Moraes também observa outros avanços nesse período. O jeito como o jornalismo aborda o racismo e questões de gênero, por exemplo, deixou de ter um caráter de militância. "A imprensa absorveu um pouco melhor esses temas. Eu acho que há mais disposição de se entender algumas questões de maneira mais complexificada a partir do jornalismo. Não colocá-las em caixas específicas e entender como elas são tentaculares e provocam efeitos em diferentes espaços sociais", observa a jornalista.

Mas a pesquisadora também faz críticas, lembrando que foi necessário o episódio de George Floyd, nos Estados Unidos, para mexer com algumas engrenagens de cobertura jornalística aqui no Brasil. Ela cita uma fala de Helaine Martins, criadora do projeto "Entreviste um Negro", falecida em 2021. Quando perguntada, em uma aula, Fabiana Moraes contou que perguntou a Helaine como era a procura de jornalistas por esse banco de dados. "Ela me disse que em cinco anos do Entreviste um Negro, a vez que eles foram mais demandados foi quando George Floyd foi assassinado. Acho que esse episódio é bem eloquente para pensar como a gente normaliza os assassinatos de pessoas negras em solo nacional", afirma a professora da UFPE.

O papel do fact-checking

Não dá para analisar o jornalismo nos últimos quatro anos sem observar o trabalho das agências de checagem. Embora às vezes possamos ter uma postura pessimista em relação aos resultados desse tipo de prática profissional — afinal, a quantidade de desinformação sempre será muito maior do que a capacidade de checagem do jornalismo —, os especialistas ouvidos pela reportagem concordam: melhor com o fact-checking do que sem ele.

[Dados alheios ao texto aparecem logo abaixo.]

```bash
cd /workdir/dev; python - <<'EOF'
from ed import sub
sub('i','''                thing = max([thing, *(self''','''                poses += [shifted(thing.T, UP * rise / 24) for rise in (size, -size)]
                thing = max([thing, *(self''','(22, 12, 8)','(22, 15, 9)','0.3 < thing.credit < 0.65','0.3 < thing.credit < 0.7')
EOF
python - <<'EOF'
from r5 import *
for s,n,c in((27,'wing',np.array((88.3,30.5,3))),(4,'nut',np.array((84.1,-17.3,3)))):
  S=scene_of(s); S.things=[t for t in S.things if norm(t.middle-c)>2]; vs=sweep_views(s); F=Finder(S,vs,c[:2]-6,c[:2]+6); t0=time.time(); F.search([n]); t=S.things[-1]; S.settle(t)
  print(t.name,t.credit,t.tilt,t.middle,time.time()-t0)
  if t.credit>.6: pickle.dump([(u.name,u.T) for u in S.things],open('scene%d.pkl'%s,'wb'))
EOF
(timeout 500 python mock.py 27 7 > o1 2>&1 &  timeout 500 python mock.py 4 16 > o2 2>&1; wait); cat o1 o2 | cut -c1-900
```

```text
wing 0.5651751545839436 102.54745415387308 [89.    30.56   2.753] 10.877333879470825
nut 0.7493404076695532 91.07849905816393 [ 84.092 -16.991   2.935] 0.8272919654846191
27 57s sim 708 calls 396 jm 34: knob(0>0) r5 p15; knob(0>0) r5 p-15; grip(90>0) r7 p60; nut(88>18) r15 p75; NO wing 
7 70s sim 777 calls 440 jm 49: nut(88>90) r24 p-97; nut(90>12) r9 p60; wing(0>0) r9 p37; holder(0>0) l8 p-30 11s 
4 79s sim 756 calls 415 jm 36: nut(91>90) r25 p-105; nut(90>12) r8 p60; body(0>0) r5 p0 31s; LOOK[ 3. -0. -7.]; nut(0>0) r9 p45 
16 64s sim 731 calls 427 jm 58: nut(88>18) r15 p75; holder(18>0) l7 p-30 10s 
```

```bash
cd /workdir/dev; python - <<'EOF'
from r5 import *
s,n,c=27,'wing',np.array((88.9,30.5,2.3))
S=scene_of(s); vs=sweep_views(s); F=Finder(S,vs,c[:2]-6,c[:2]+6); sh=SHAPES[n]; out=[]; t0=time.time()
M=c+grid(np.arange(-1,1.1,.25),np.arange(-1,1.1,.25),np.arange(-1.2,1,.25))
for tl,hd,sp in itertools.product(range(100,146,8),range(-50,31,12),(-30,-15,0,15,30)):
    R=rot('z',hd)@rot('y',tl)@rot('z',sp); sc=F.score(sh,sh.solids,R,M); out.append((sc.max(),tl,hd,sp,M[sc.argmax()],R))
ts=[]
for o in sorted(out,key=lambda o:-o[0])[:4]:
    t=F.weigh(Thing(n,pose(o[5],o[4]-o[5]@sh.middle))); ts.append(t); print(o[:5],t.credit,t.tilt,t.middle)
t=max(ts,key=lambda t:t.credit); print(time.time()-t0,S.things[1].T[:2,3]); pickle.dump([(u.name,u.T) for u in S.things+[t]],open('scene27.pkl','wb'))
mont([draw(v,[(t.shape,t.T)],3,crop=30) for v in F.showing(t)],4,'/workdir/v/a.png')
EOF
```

Rogério Christofoletti afirma que o fact-checking avançou muito nos anos Bolsonaro e que especialmente as agências especializadas vêm cumprindo um papel de dar visibilidade, contabilidade e de volume das mentiras do atual presidente. Em um futuro próximo, diz ele, não vai dar para pensar o jornalismo sem as agências de checagem.

Taís Seibt, cuja tese de doutorado analisa a prática do fact-checking no Brasil, também tem a sensação de estarmos enxugando gelo. Mas tudo seria pior sem ele.

"Para quem procura informação verificada, é importante que existam profissionais olhando e acompanhando as tendências de viralização para poder produzir conteúdo e dar essa resposta a quem procura. Se a gente não tivesse essa parceria com as plataformas seria pior", entende "Tento amenizar um pouco essa impressão de que estamos enxugando gelo para dizer que, bom, é necessário. Não é a única saída, não será".